Integration of Rock, Log, Test and Seismic Data

James J. Willis, Ph.D., P.G
Descripción del instructor

Career Goal: To enhance the exploitation of hydrocarbons and other minerals through prospect and field development and evaluation, consulting, research, and/or educating others toward that purpose. Primary areas of expertise include structural geology and its stratigraphic interaction, log analysis and petrophysics, qualitative and quantitative geoscience, and geophysical interpretation. Education: 1991-1993 Doctor of Philosophy in Geology, Baylor University, Waco, Texas. GPA: 4.0. 1989-1990 Master of Science in Geology, University of Southwestern Louisiana, Lafayette, Louisiana. GPA: 4.0. 1989 Advanced Geologic Field Course, Iowa State University of Science and Technology, Ames, Iowa. GPA: 4.0. 1985-1989 Bachelor of Science in Geology summa cum laude, University of Southwestern Louisiana, Lafayette, Louisiana. Top ranking student of graduating class.

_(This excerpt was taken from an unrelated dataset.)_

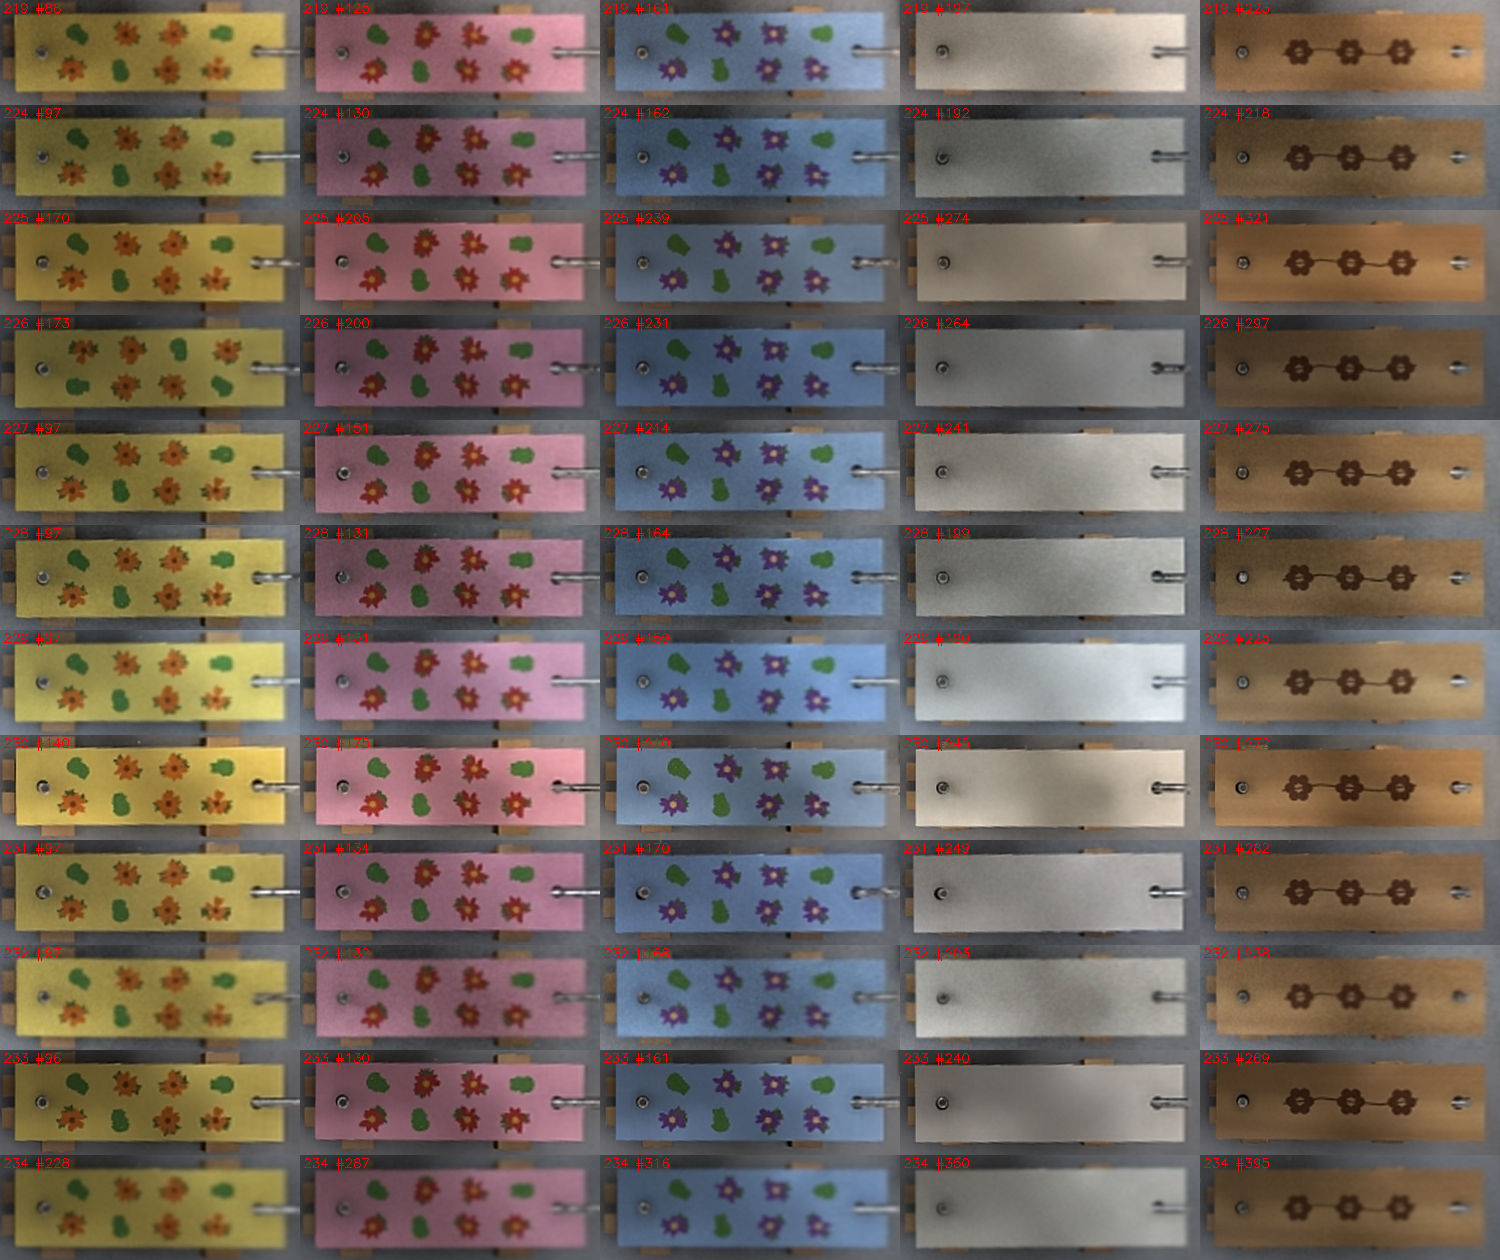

GPA: 4.0. Publications & Presentations: Authored or co-authored about 60 scientific papers and abstracts, including in the American Association of Petroleum Geologists Bulletin, Journal of Geophysical Research, University of Arizona Space Science Series, Geophysical Research Letters, Icarus, and Gulf Coast Association of Geological Societies Transactions.

In-House

Compartir:
Fecha indefinida

ABOUT COURSE

 

During the exploration and development stages, understanding the subsurface geometry, incorporating both structural and stratigraphic framework, and characterization of the reservoir is essential to understanding the 4D development of petroleum system.  The seismic and well log datasets represent the cornerstone of information extraction in oil and gas exploration/development, and it becomes critical that these datasets are properly integrated.  In addition, integration of core (whole or sidewall), cuttings, and formation test data (LWD, wireline, pressure transient, etc.) allows for additional constraining of critical components for reservoir evaluation and characterizations.  We focus here on the fundamental principles and methodologies of accurately extracting critical data and information transfer. 

 

This course is practically based, including integrating multiple datasets, quick-look and advanced techniques for critically analyzing/reviewing key calculations and maps (including your own and those of others), and benefits/drawbacks of modern computing.  No one dataset provides the “ground truth” but rather when properly used can help constrain an interpretation, be it exploratory subsurface mapping to detailed reservoir characterization.

 

Numerous exercises supplement primary lectures for extensive interactive, hands-on experience.

 

Course is designed from an applied standpoint, with numerous examples, case studies, and hands-on exercises from the petroleum industry

 

 

COURSE OBJECTIVE

  • Understand the fundamentals of key datasets, including well log, core and cuttings, seismic, and formation fluid test data
  • Understand techniques of data integration, including depth synchronization, upscaling/downscaling, etc.
  • Understand pitfalls of individual datasets, and how inclusion of other datasets can help constrain uncertainty

 

 

WHO SHOULD ATTEND

Geologists, Geophysicists, Exploration/Production Managers, and Reservoir Engineers.

 

 

COURSE CONTENT

 

1. GENERAL REVIEW OF AND INTEGRATION OF VARIOUS DATA TYPES (WELL AND SEISMIC, AND OTHER DATA TYPES)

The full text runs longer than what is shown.